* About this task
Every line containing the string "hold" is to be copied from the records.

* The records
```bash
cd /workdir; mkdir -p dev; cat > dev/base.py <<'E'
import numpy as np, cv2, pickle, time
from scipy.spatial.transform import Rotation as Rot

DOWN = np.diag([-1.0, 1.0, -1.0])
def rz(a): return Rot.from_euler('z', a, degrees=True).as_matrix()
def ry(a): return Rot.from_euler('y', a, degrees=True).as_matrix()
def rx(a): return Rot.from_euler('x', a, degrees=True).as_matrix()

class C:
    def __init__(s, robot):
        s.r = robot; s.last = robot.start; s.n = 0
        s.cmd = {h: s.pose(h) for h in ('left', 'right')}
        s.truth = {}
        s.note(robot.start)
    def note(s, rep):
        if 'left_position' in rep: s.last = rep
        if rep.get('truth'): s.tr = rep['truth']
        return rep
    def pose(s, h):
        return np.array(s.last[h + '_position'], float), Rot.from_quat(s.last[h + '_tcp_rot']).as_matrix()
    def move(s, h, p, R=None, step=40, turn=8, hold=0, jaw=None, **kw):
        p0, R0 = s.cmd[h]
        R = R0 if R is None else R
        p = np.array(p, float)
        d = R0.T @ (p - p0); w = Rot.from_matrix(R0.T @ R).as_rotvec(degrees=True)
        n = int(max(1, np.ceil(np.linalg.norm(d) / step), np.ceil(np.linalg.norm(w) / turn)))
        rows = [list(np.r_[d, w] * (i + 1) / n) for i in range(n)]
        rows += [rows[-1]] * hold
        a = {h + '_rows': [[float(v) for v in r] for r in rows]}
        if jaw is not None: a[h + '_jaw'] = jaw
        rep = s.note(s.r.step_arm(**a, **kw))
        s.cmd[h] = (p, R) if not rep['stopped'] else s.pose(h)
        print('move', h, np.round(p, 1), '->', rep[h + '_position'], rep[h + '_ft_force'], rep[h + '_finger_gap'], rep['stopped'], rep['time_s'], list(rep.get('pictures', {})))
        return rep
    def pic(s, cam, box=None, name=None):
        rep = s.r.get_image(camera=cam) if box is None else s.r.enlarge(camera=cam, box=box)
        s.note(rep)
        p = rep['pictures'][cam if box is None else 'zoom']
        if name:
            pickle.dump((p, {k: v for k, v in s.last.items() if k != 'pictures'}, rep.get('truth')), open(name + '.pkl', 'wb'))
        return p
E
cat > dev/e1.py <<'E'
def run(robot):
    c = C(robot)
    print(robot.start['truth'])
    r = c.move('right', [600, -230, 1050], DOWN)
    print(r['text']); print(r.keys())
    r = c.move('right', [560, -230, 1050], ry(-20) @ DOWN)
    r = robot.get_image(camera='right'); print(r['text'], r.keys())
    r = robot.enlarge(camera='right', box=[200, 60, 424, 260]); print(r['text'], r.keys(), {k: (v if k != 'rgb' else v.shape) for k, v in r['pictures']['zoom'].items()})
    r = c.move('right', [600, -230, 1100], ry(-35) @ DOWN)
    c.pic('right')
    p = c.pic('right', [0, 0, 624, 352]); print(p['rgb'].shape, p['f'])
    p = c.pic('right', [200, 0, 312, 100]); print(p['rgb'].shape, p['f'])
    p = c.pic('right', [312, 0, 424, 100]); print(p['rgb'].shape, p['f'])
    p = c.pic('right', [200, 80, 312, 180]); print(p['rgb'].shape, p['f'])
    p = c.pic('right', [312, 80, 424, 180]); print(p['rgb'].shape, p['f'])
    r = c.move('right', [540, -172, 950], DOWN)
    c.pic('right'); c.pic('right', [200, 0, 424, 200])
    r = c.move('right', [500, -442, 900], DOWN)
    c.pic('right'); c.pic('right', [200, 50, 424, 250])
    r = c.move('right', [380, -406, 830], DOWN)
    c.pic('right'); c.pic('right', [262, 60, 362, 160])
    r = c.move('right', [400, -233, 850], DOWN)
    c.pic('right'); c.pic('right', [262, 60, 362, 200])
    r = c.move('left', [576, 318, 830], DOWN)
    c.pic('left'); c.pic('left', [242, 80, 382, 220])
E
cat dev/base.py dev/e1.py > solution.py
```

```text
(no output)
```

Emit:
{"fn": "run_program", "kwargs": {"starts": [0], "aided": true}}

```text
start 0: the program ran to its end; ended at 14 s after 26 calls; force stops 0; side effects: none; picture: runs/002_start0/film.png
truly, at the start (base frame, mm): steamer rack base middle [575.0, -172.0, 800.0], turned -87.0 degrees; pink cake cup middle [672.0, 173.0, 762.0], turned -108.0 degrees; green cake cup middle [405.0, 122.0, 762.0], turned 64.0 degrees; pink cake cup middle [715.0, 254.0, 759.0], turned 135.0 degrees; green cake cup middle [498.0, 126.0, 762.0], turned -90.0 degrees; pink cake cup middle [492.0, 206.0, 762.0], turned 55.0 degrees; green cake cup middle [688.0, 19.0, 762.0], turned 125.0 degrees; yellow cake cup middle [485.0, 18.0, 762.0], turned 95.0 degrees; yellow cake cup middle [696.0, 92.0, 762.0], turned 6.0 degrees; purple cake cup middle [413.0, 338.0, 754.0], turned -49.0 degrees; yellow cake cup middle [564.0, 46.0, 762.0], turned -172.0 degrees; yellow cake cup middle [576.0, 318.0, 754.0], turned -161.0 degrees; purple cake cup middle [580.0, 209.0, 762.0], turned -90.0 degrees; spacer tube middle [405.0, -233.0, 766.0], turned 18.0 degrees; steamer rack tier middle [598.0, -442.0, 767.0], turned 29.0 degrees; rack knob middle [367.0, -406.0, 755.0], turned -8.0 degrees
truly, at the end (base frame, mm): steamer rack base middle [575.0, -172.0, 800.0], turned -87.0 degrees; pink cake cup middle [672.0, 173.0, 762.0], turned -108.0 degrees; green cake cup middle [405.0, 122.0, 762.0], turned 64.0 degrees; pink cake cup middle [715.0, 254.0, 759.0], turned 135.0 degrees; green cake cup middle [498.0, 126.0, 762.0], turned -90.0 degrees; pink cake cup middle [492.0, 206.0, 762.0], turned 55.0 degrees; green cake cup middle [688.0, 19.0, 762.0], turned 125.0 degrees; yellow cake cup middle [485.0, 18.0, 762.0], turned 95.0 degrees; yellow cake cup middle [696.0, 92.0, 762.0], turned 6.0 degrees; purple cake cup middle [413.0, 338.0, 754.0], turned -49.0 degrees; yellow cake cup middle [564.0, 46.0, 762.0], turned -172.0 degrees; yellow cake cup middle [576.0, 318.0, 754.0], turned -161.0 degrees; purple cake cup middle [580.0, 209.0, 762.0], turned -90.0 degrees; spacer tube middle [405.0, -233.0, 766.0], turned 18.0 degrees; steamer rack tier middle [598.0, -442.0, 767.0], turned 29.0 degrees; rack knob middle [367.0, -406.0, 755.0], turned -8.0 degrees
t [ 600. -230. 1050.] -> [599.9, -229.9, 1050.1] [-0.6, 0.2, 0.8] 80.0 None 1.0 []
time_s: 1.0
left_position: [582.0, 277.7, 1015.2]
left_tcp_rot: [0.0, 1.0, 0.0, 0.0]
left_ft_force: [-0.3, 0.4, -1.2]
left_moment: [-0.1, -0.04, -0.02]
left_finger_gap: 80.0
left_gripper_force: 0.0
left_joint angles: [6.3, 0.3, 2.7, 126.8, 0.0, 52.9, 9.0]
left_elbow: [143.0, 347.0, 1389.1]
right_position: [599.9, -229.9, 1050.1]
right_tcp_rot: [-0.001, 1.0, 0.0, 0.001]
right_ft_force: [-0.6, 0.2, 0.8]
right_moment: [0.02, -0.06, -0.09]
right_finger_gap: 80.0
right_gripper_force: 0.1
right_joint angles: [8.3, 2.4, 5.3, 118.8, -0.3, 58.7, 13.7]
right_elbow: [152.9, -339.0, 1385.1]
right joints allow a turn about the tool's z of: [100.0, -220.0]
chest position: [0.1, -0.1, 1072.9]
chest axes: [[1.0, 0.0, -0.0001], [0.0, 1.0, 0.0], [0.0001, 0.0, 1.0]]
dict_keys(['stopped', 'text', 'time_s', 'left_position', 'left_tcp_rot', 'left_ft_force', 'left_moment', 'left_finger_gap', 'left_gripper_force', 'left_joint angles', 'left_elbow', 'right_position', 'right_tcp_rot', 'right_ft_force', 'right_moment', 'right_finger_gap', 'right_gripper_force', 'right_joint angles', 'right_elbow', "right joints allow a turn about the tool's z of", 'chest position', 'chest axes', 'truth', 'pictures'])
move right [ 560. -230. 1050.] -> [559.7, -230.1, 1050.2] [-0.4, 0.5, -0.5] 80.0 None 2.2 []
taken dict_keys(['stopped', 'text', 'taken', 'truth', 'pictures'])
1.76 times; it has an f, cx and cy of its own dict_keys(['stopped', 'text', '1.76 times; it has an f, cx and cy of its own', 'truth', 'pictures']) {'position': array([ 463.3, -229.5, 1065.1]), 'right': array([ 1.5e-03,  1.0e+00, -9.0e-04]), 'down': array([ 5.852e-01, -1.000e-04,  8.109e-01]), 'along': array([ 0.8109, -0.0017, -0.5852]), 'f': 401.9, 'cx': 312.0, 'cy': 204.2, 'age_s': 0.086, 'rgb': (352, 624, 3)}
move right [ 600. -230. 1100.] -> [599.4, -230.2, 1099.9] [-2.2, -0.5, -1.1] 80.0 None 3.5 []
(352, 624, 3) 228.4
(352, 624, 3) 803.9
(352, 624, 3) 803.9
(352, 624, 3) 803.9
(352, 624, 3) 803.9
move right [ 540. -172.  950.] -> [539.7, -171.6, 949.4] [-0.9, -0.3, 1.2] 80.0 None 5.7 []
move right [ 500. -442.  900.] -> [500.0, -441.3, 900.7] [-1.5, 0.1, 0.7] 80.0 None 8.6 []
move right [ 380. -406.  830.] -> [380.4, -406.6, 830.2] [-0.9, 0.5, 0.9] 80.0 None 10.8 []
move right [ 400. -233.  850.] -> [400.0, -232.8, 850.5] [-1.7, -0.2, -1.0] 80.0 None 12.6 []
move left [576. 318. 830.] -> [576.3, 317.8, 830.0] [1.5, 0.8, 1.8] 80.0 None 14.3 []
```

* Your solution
    def move(s, h, p, R=None, step=40, turn=8, hold=0, jaw=None, **kw):
        rows += [rows[-1]] * hold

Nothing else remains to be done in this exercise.